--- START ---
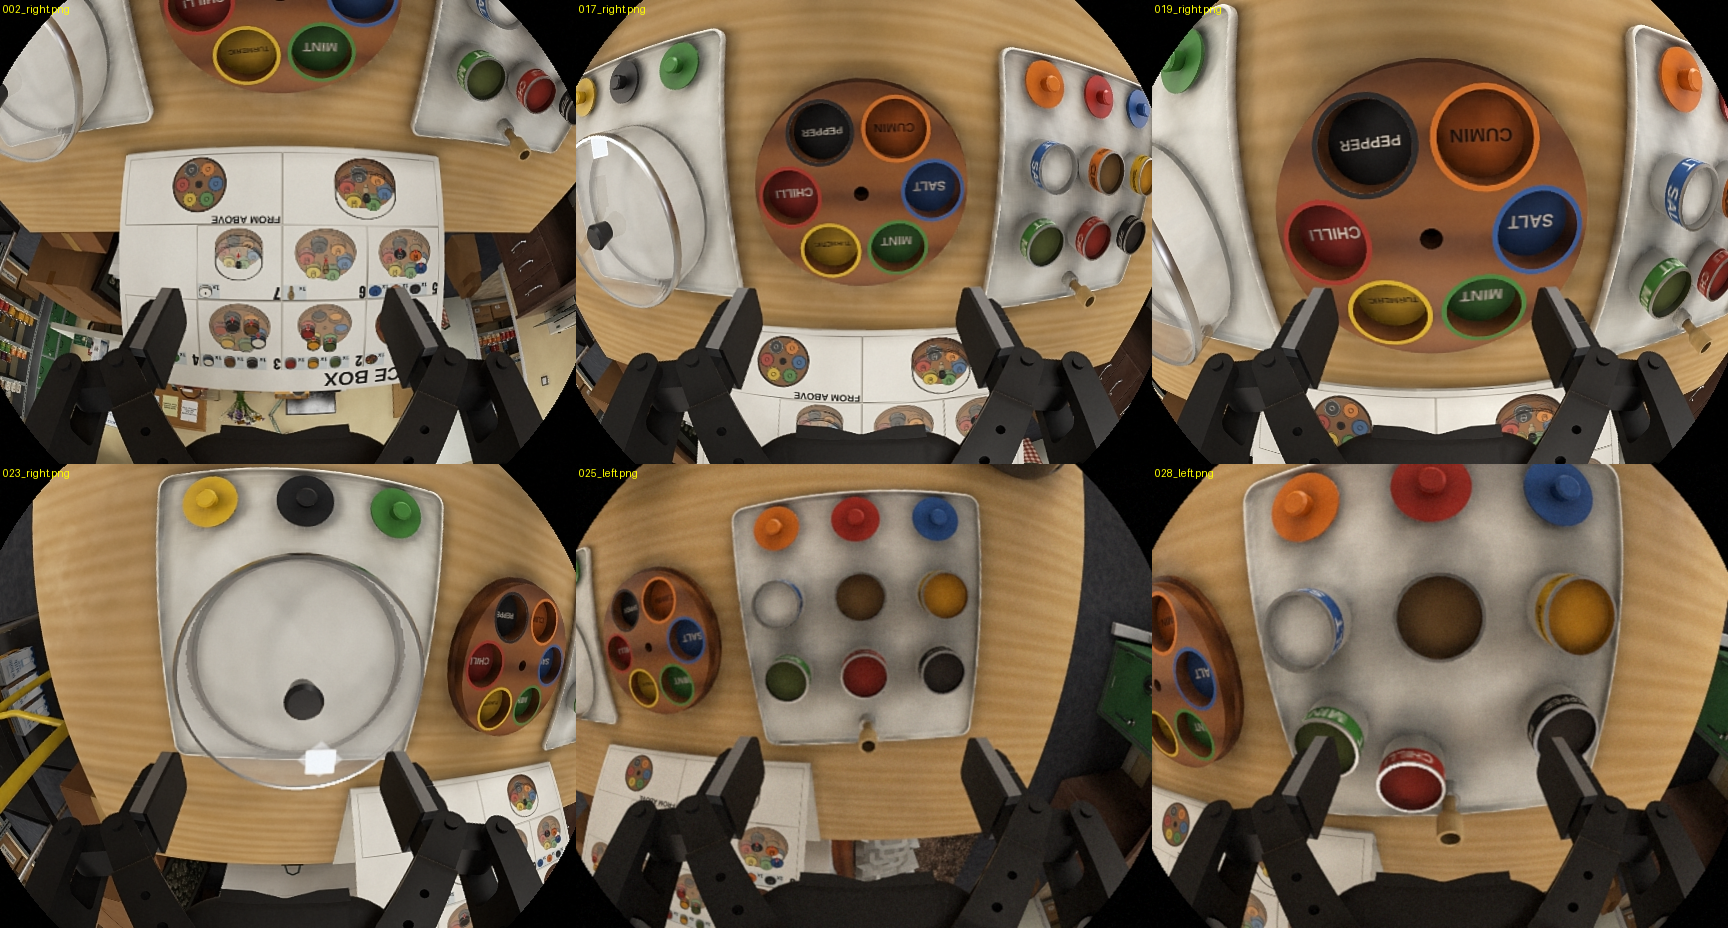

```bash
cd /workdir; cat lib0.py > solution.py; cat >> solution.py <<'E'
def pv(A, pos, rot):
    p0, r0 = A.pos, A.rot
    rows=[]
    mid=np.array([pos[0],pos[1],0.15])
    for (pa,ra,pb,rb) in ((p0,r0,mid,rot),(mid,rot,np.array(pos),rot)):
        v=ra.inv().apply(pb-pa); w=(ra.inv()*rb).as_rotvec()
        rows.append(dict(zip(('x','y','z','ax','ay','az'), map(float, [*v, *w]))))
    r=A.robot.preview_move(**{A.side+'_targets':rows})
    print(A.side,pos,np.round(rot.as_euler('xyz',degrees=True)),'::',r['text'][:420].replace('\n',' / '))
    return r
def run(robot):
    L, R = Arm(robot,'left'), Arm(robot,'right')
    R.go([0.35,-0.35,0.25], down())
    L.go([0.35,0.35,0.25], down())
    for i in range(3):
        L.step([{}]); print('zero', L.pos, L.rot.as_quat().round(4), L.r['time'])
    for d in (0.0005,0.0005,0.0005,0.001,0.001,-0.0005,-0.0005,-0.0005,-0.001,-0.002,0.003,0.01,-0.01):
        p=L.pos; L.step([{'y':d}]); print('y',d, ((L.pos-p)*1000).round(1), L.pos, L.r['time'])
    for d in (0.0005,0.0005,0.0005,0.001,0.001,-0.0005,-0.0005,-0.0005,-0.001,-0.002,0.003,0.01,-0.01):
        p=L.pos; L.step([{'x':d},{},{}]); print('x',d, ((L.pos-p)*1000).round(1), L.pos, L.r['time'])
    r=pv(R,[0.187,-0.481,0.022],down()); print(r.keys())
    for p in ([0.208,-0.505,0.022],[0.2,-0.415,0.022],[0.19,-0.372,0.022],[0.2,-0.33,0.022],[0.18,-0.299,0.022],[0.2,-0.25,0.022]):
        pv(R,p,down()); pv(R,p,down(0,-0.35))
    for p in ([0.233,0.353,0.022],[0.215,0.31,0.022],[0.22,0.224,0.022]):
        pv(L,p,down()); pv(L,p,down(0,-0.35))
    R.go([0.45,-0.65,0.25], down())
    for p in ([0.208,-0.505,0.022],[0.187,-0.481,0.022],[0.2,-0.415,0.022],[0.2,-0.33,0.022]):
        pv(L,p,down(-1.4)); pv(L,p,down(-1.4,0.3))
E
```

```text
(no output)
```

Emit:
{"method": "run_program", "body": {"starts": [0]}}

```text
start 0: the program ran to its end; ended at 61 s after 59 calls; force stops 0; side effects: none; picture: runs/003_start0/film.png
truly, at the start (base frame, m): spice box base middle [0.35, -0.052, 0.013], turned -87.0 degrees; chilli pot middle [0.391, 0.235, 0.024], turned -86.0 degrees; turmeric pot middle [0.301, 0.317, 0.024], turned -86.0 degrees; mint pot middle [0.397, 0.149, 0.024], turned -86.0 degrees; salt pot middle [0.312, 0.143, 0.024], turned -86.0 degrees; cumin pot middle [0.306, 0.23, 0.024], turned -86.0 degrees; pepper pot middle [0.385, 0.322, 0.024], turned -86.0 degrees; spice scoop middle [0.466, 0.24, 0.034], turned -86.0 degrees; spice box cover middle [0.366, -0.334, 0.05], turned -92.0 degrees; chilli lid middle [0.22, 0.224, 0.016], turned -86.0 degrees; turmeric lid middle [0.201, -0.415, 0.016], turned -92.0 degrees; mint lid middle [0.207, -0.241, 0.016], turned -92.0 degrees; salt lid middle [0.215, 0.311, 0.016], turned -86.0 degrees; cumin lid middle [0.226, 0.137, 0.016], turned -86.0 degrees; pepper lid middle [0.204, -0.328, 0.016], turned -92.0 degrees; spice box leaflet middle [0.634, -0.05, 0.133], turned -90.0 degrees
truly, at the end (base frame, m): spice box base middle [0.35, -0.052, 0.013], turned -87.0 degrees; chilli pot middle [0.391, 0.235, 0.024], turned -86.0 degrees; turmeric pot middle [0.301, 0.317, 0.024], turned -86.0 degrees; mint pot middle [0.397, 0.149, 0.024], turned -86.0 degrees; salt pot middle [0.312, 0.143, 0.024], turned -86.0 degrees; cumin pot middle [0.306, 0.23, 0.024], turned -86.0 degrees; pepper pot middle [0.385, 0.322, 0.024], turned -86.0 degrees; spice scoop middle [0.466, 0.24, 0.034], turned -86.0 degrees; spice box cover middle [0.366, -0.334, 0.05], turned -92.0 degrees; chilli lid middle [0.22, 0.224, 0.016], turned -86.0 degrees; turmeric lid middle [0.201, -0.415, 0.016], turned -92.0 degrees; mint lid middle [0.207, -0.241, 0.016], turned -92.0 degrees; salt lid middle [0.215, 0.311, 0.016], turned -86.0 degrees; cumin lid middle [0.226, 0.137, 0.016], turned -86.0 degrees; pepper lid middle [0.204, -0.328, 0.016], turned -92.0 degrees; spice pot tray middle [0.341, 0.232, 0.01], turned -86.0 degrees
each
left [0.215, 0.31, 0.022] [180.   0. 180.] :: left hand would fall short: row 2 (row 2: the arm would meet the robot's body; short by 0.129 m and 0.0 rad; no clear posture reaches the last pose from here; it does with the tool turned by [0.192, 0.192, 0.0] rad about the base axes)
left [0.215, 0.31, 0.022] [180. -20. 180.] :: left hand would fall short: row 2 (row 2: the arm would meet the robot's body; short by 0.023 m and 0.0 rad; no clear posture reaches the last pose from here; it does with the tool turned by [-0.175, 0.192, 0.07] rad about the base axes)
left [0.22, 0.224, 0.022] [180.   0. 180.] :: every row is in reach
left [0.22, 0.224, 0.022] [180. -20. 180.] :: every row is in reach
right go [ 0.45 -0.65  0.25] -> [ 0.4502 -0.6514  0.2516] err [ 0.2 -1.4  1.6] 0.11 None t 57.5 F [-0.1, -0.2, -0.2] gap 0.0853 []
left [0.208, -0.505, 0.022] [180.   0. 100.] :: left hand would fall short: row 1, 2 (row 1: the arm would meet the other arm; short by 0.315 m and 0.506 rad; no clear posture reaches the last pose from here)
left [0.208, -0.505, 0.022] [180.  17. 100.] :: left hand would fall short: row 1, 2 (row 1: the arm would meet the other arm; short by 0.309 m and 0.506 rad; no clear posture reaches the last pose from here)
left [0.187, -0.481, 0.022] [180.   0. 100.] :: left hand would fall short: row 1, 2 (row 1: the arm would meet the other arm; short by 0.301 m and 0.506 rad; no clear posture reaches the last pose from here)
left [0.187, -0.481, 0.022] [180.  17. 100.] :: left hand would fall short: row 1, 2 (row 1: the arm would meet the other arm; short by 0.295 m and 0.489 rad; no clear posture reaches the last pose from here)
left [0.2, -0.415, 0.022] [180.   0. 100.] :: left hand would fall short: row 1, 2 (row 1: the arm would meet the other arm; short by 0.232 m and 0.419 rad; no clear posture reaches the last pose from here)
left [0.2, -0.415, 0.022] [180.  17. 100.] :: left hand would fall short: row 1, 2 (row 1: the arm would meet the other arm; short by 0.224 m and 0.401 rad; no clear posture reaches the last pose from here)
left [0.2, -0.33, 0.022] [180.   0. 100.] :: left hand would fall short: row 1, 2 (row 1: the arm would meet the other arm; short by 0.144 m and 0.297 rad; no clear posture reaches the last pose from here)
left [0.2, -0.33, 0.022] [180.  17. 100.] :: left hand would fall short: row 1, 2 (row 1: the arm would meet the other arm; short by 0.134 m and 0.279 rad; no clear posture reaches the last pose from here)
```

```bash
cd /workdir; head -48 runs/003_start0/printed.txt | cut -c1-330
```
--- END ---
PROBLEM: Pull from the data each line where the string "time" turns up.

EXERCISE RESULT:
        L.step([{}]); print('zero', L.pos, L.rot.as_quat().round(4), L.r['time'])
        p=L.pos; L.step([{'y':d}]); print('y',d, ((L.pos-p)*1000).round(1), L.pos, L.r['time'])
        p=L.pos; L.step([{'x':d},{},{}]); print('x',d, ((L.pos-p)*1000).round(1), L.pos, L.r['time'])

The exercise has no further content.